94      Par ailleurs, l’article de Bellingcat (pièce no 9) renvoie à un article du 16 juillet 2020, intitulé « US slaps sanctions on 8 linked to Russia’s Wagner group » (Les États-Unis imposent des sanctions à l’encontre de huit personnes et entités liées au groupe russe Wagner) de l’agence turque Anadolu, concernant des sanctions américaines infligées à des personnes physiques et morales en raison de liens avec le groupe Wagner (annexe B7). Il y est indiqué que ces sanctions affectent des personnes et sociétés ayant des liens étroits avec le requérant, qui est décrit comme un homme d’affaires ayant des liens avec le président de la Fédération de Russie, M. Poutine, et considéré comme le financier du groupe Wagner. Une société est ainsi citée comme appartenant au requérant et comme étant mêlée aux opérations du groupe Wagner au Soudan.

95      L’article de Bellingcat fait également référence à l’utilisation de sociétés liées au requérant pour payer les salaires des mercenaires du groupe Wagner et renvoie à un article du 10 mai 2019, émanant de Scanner Project et reflétant une enquête évoquant des liens financiers entre des sociétés liées au requérant et le groupe Wagner (annexe B8). En outre, les liens entre le groupe Wagner et l’appareil de renseignement militaire russe (GRU) y sont également soulignés.

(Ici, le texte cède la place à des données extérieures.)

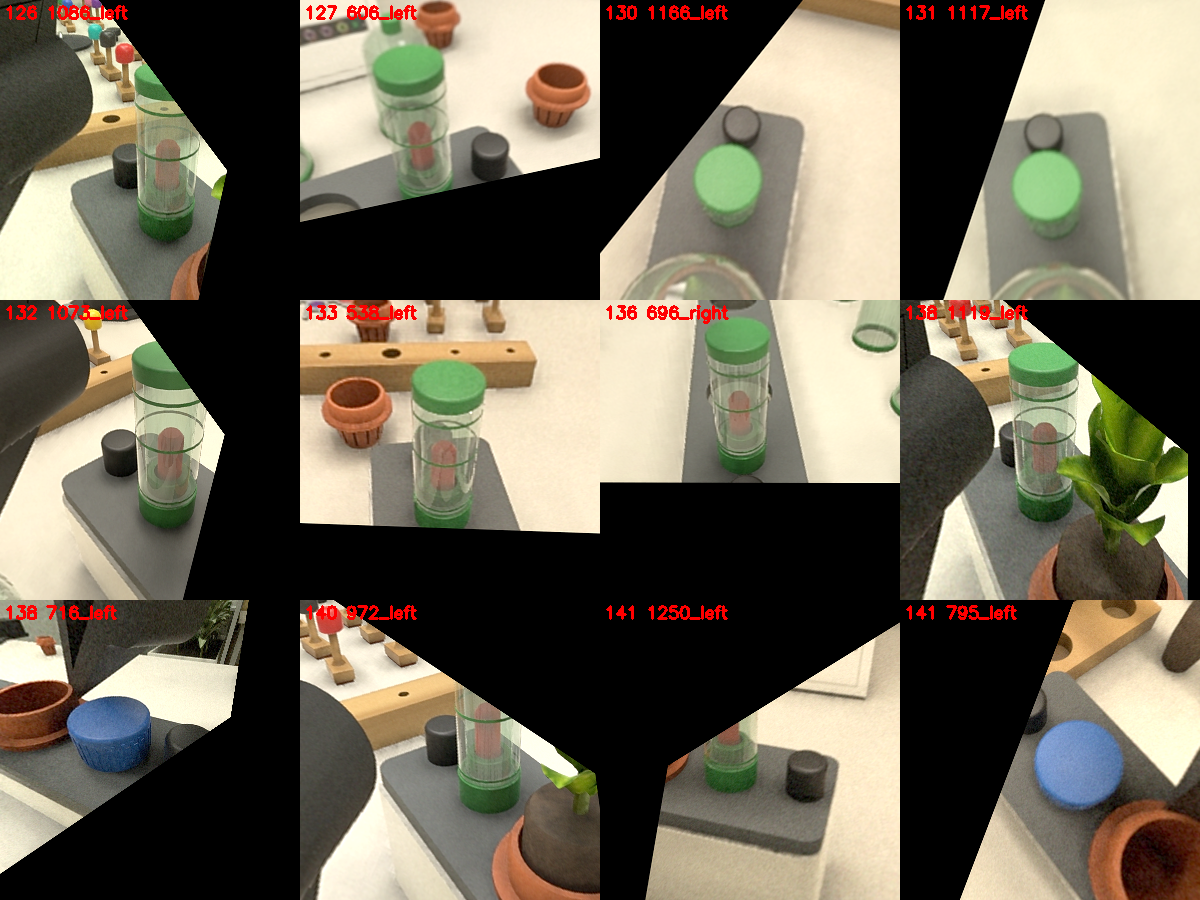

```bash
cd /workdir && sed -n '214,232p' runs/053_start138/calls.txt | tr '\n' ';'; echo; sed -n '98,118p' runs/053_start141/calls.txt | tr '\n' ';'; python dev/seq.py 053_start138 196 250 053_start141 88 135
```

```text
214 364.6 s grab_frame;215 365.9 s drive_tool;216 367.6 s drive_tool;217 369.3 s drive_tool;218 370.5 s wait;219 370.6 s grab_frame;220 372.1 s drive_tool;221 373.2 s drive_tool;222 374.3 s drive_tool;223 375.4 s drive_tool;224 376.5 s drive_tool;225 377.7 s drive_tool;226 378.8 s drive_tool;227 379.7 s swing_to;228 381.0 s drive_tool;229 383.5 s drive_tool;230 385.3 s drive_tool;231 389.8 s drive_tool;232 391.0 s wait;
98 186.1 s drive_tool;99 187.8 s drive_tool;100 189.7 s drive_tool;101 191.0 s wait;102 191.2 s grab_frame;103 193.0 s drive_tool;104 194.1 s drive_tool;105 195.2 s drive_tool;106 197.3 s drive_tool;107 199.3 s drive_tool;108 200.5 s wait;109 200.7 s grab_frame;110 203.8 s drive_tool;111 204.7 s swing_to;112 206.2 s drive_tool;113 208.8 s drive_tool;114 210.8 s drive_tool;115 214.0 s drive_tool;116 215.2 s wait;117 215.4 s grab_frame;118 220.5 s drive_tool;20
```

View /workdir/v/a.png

96      L’article de Bellingcat évoque également des opérations entre le requérant et le groupe Wagner (réservations aériennes communes d’employés du requérant et d’agents connus dudit groupe), sans toutefois donner de détails de dates, de destinations ou de noms des sociétés en cause. Cet article renvoie également à l’analyse du site Internet russe « Proekt » qui se fonde sur des documents et des entretiens avec des employés pour étayer l’existence des intérêts commerciaux du requérant en Afrique, en plus de son influence politique et de sa présence paramilitaire.

97      Les liens financiers entre le requérant et le groupe Wagner sont également évoqués dans l’article du Foreign Policy Research Institute (pièce no 10 du dossier de preuves), dans le cadre de la description de l’activité dudit groupe dans le monde. Le requérant aurait joué un rôle d’incitation financière dans le déploiement du groupe Wagner. De même, cet article mentionne que l’origine des fonds du groupe Wagner demeure peu claire, mais que le requérant a apparemment détourné une part importante des revenus tirés de ses contrats de construction et de restauration pour créer ledit groupe et mentionne des contrats indiquant que le requérant loue des avions militaires pour des cocontractants.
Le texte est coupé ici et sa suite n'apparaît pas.